Éric Guiard : Concernant ma vision et mon mandat, j’ai trois axes. D’abord, il y a la proximité. Notre population de notaires a quasiment été multipliée par cinq en dix ans. Les jeunes notaires doivent connaître la Chambre interdépartementale des notaires de Versailles, notre spécificité et notamment ce que nous pouvons leur apporter. Je souhaiterais donc créer du lien entre tous les notaires de la compagnie. Ensuite, il y a une nécessité d’avoir un rayonnement de la profession dans les deux départements à travers notre communication. L’idée est de se faire connaître de l’opinion publique et des institutionnels. Comme je vous l’ai dit, je suis le représentant de la profession dans les deux départements. J’aimerais donc rencontrer les présidents des conseils départementaux des Yvelines et du Val d’Oise et les préfets. Je me donne aussi comme défi sur mon mandat de deux ans de rencontrer les députés et les sénateurs des deux départements. Ce sont eux qui votent les lois. Nous constatons que les politiques connaissent très peu les spécificités de notre profession. C’est très important pour moi.
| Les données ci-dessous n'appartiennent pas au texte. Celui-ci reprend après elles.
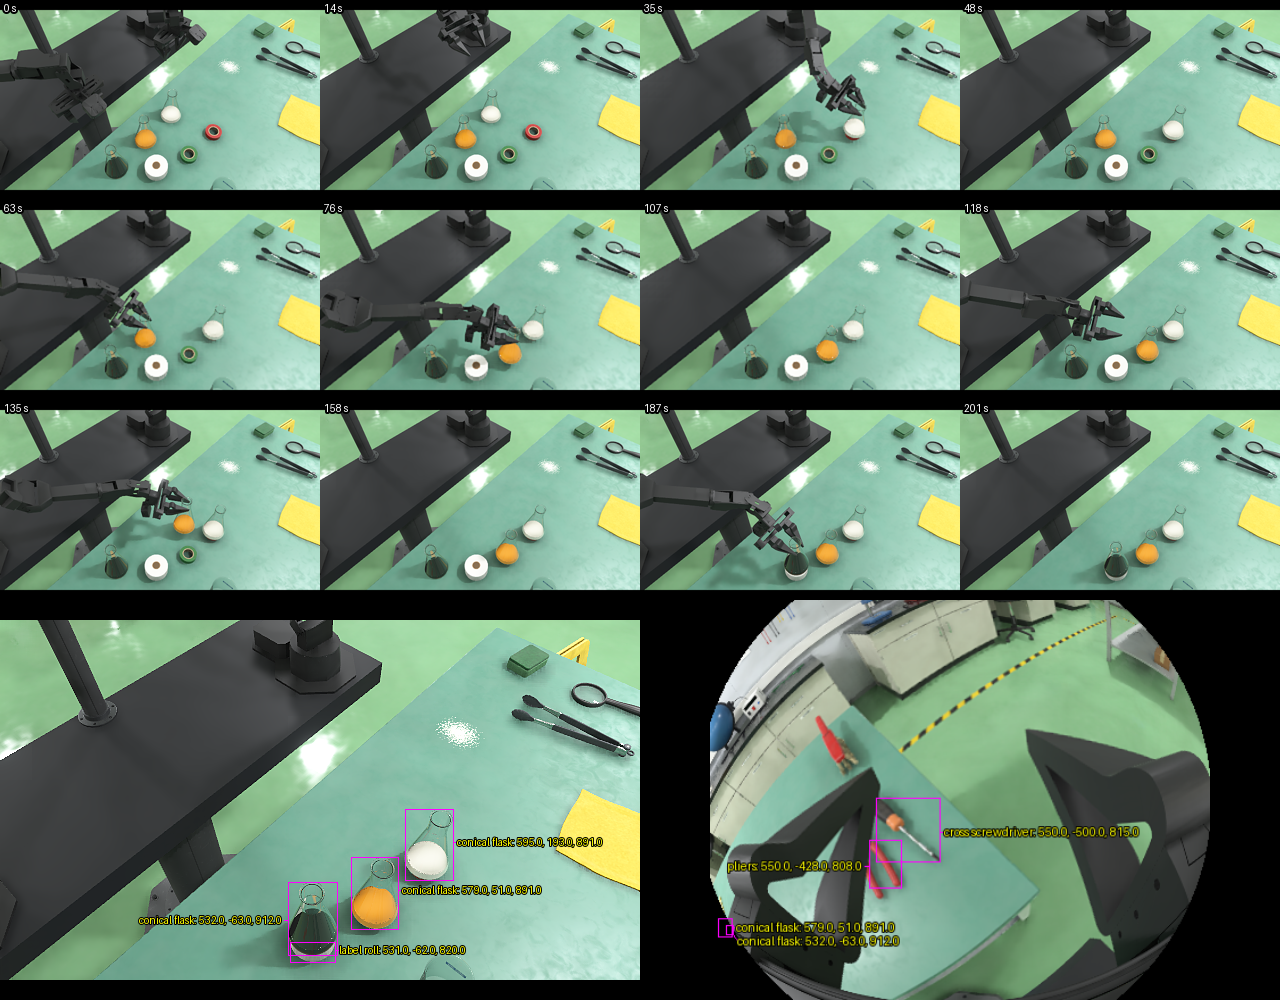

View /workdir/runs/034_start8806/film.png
Enfin, il y a la question de l’interdépartementalité qui est une volonté de la Chancellerie. L’idée serait de procéder à un regroupement des instances professionnelles, c’est-à-dire une fusion entre le conseil régional des notaires et les chambres départementales pour former une seule instance.
AJ : Quel est l’objectif de ce regroupement des instances ?
Éric Guiard : L’objectif du ministère de la Justice à travers le regroupement des instances notariales est d’aller vers une professionnalisation plus importante des chambres de notaires. Ce changement est une volonté du ministre Éric Dupond-Moretti face à l’augmentation importante du nombre de notaires en dix ans. Professionnaliser les chambres permettra d’apporter des instances plus fortes économiquement avec plus de permanents. La force de frappe sera plus importante. Dans l’organisation à venir du notariat, il y aura toujours le Conseil supérieur du notariat à Paris. Le second niveau sera composé d’une seule instance rattachée aux cours d’appel. Cela permet d’éviter les doublons. En France, il y a déjà des regroupements qui ont été opérés. C’est un mouvement général en cours.
AJ : Qu’est-ce que cette idée de l’interdépartementalité induirait pour la Chambre interdépartementale des notaires de Versailles ?
Éric Guiard : Dans le ressort de la cour d’appel de Versailles, il y a la chambre des notaires des Hauts-de-Seine, la chambre des notaires d’Eure-et-Loir et la Chambre interdépartementale des notaires des Yvelines et du Val d’Oise. Nous sommes en train de travailler entre présidents de chambre pour créer d’ici deux à trois ans une seule chambre interdépartementale des notaires rattachée à la cour d’appel de Versailles, valant conseil régional des notaires. L’objectif est de regrouper 1 000 notaires : 350 professionnels venant des Hauts-de-Seine, 560 du Val d’Oise et des Yvelines et une centaine de l’Eure-et-Loir. L’idée est d’avoir une seule entité notariale dans le ressort de la cour d’appel de Versailles. Cette chambre interdépartementale permettrait d’avoir une visibilité plus importante en apportant plus de services à nos notaires. Avec mes homologues des deux autres départements, c’est le grand objectif des deux années à venir.